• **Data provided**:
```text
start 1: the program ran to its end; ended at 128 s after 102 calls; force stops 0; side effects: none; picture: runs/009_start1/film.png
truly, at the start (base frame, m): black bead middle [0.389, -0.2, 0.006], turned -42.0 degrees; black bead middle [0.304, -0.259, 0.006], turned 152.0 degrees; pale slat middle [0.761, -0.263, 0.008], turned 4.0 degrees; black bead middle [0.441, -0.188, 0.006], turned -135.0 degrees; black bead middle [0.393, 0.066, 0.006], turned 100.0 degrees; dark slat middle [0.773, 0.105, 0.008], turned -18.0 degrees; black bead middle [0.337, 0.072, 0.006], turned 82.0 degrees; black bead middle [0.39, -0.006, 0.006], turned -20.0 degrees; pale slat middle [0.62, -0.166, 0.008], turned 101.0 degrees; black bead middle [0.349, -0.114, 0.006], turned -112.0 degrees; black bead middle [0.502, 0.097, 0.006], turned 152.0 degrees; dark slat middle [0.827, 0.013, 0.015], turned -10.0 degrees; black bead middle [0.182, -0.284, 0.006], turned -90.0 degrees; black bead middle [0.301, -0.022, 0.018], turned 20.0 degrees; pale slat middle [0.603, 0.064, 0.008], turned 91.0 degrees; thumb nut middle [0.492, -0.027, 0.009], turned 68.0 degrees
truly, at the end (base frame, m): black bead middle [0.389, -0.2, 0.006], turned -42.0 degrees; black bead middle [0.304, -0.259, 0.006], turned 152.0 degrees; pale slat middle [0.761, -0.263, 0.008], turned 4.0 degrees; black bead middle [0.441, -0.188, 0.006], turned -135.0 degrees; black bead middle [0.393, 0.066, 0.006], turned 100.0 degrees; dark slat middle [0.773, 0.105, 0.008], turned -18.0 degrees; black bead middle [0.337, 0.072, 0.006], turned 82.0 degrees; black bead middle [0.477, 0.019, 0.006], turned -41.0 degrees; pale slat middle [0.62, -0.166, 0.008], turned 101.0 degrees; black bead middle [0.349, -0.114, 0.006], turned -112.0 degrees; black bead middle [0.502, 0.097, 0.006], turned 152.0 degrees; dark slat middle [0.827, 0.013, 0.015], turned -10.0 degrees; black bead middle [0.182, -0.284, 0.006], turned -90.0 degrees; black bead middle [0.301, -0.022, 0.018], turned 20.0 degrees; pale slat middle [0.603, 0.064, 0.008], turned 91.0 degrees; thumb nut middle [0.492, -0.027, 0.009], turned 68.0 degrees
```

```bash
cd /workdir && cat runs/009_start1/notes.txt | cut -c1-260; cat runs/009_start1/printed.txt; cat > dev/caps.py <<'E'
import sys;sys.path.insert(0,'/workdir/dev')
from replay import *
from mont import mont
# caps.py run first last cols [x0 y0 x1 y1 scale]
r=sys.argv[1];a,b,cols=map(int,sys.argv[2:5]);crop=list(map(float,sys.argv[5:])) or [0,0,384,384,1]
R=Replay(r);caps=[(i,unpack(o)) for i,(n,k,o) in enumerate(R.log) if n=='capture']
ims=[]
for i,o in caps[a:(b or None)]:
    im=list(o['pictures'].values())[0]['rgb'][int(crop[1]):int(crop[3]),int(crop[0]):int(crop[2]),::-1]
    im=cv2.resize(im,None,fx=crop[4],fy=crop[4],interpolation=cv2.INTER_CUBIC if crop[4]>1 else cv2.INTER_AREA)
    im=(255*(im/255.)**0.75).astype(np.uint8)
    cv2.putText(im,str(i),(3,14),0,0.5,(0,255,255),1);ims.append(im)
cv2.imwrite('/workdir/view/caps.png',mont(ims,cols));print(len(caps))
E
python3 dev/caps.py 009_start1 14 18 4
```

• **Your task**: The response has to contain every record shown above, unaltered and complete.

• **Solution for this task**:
```text
start 1: the program ran to its end; ended at 128 s after 102 calls; force stops 0; side effects: none; picture: runs/009_start1/film.png
truly, at the start (base frame, m): black bead middle [0.389, -0.2, 0.006], turned -42.0 degrees; black bead middle [0.304, -0.259, 0.006], turned 152.0 degrees; pale slat middle [0.761, -0.263, 0.008], turned 4.0 degrees; black bead middle [0.441, -0.188, 0.006], turned -135.0 degrees; black bead middle [0.393, 0.066, 0.006], turned 100.0 degrees; dark slat middle [0.773, 0.105, 0.008], turned -18.0 degrees; black bead middle [0.337, 0.072, 0.006], turned 82.0 degrees; black bead middle [0.39, -0.006, 0.006], turned -20.0 degrees; pale slat middle [0.62, -0.166, 0.008], turned 101.0 degrees; black bead middle [0.349, -0.114, 0.006], turned -112.0 degrees; black bead middle [0.502, 0.097, 0.006], turned 152.0 degrees; dark slat middle [0.827, 0.013, 0.015], turned -10.0 degrees; black bead middle [0.182, -0.284, 0.006], turned -90.0 degrees; black bead middle [0.301, -0.022, 0.018], turned 20.0 degrees; pale slat middle [0.603, 0.064, 0.008], turned 91.0 degrees; thumb nut middle [0.492, -0.027, 0.009], turned 68.0 degrees
truly, at the end (base frame, m): black bead middle [0.389, -0.2, 0.006], turned -42.0 degrees; black bead middle [0.304, -0.259, 0.006], turned 152.0 degrees; pale slat middle [0.761, -0.263, 0.008], turned 4.0 degrees; black bead middle [0.441, -0.188, 0.006], turned -135.0 degrees; black bead middle [0.393, 0.066, 0.006], turned 100.0 degrees; dark slat middle [0.773, 0.105, 0.008], turned -18.0 degrees; black bead middle [0.337, 0.072, 0.006], turned 82.0 degrees; black bead middle [0.477, 0.019, 0.006], turned -41.0 degrees; pale slat middle [0.62, -0.166, 0.008], turned 101.0 degrees; black bead middle [0.349, -0.114, 0.006], turned -112.0 degrees; black bead middle [0.502, 0.097, 0.006], turned 152.0 degrees; dark slat middle [0.827, 0.013, 0.015], turned -10.0 degrees; black bead middle [0.182, -0.284, 0.006], turned -90.0 degrees; black bead middle [0.301, -0.022, 0.018], turned 20.0 degrees; pale slat middle [0.603, 0.064, 0.008], turned 91.0 degrees; thumb nut middle [0.492, -0.027, 0.009], turned 68.0 degrees
```

```bash
cd /workdir && cat runs/009_start1/notes.txt | cut -c1-260; cat runs/009_start1/printed.txt; cat > dev/caps.py <<'E'
import sys;sys.path.insert(0,'/workdir/dev')
from replay import *
from mont import mont
# caps.py run first last cols [x0 y0 x1 y1 scale]
r=sys.argv[1];a,b,cols=map(int,sys.argv[2:5]);crop=list(map(float,sys.argv[5:])) or [0,0,384,384,1]
R=Replay(r);caps=[(i,unpack(o)) for i,(n,k,o) in enumerate(R.log) if n=='capture']
ims=[]
for i,o in caps[a:(b or None)]:
    im=list(o['pictures'].values())[0]['rgb'][int(crop[1]):int(crop[3]),int(crop[0]):int(crop[2]),::-1]
    im=cv2.resize(im,None,fx=crop[4],fy=crop[4],interpolation=cv2.INTER_CUBIC if crop[4]>1 else cv2.INTER_AREA)
    im=(255*(im/255.)**0.75).astype(np.uint8)
    cv2.putText(im,str(i),(3,14),0,0.5,(0,255,255),1);ims.append(im)
cv2.imwrite('/workdir/view/caps.png',mont(ims,cols));print(len(caps))
E
python3 dev/caps.py 009_start1 14 18 4
```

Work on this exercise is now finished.